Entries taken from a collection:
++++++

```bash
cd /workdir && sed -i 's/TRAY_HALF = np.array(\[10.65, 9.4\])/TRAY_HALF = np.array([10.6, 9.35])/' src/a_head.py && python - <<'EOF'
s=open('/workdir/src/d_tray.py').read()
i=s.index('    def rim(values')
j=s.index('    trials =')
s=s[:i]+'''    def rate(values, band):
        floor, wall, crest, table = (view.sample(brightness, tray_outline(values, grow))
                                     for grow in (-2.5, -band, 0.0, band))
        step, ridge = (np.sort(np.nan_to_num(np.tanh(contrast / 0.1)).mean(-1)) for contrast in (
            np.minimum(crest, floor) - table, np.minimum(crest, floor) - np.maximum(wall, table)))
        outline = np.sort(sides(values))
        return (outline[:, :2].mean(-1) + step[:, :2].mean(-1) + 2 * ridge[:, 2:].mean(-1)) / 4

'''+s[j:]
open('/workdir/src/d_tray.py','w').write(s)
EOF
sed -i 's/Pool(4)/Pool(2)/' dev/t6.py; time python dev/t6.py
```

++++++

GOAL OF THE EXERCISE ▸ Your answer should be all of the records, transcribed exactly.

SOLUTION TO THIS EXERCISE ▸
```bash
cd /workdir && sed -i 's/TRAY_HALF = np.array(\[10.65, 9.4\])/TRAY_HALF = np.array([10.6, 9.35])/' src/a_head.py && python - <<'EOF'
s=open('/workdir/src/d_tray.py').read()
i=s.index('    def rim(values')
j=s.index('    trials =')
s=s[:i]+'''    def rate(values, band):
        floor, wall, crest, table = (view.sample(brightness, tray_outline(values, grow))
                                     for grow in (-2.5, -band, 0.0, band))
        step, ridge = (np.sort(np.nan_to_num(np.tanh(contrast / 0.1)).mean(-1)) for contrast in (
            np.minimum(crest, floor) - table, np.minimum(crest, floor) - np.maximum(wall, table)))
        outline = np.sort(sides(values))
        return (outline[:, :2].mean(-1) + step[:, :2].mean(-1) + 2 * ridge[:, 2:].mean(-1)) / 4

'''+s[j:]
open('/workdir/src/d_tray.py','w').write(s)
EOF
sed -i 's/Pool(4)/Pool(2)/' dev/t6.py; time python dev/t6.py
```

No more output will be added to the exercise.